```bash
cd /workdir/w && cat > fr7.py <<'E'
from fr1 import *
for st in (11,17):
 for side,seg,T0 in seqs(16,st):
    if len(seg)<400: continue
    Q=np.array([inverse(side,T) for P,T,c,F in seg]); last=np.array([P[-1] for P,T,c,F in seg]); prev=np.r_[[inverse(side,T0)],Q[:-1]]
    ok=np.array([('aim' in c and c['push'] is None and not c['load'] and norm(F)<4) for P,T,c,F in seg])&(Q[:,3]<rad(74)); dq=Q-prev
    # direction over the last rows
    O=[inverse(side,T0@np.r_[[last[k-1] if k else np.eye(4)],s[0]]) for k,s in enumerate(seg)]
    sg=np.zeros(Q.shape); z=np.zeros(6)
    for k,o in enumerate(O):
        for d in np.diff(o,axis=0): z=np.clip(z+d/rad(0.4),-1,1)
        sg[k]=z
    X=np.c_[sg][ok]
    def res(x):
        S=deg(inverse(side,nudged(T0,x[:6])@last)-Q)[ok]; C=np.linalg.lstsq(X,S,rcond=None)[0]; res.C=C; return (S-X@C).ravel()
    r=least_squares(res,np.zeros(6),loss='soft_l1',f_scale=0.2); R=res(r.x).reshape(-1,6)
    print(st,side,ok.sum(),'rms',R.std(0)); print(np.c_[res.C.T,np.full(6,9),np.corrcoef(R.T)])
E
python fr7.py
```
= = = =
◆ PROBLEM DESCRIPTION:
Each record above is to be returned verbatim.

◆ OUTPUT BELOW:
```bash
cd /workdir/w && cat > fr7.py <<'E'
from fr1 import *
for st in (11,17):
 for side,seg,T0 in seqs(16,st):
    if len(seg)<400: continue
    Q=np.array([inverse(side,T) for P,T,c,F in seg]); last=np.array([P[-1] for P,T,c,F in seg]); prev=np.r_[[inverse(side,T0)],Q[:-1]]
    ok=np.array([('aim' in c and c['push'] is None and not c['load'] and norm(F)<4) for P,T,c,F in seg])&(Q[:,3]<rad(74)); dq=Q-prev
    # direction over the last rows
    O=[inverse(side,T0@np.r_[[last[k-1] if k else np.eye(4)],s[0]]) for k,s in enumerate(seg)]
    sg=np.zeros(Q.shape); z=np.zeros(6)
    for k,o in enumerate(O):
        for d in np.diff(o,axis=0): z=np.clip(z+d/rad(0.4),-1,1)
        sg[k]=z
    X=np.c_[sg][ok]
    def res(x):
        S=deg(inverse(side,nudged(T0,x[:6])@last)-Q)[ok]; C=np.linalg.lstsq(X,S,rcond=None)[0]; res.C=C; return (S-X@C).ravel()
    r=least_squares(res,np.zeros(6),loss='soft_l1',f_scale=0.2); R=res(r.x).reshape(-1,6)
    print(st,side,ok.sum(),'rms',R.std(0)); print(np.c_[res.C.T,np.full(6,9),np.corrcoef(R.T)])
E
python fr7.py
```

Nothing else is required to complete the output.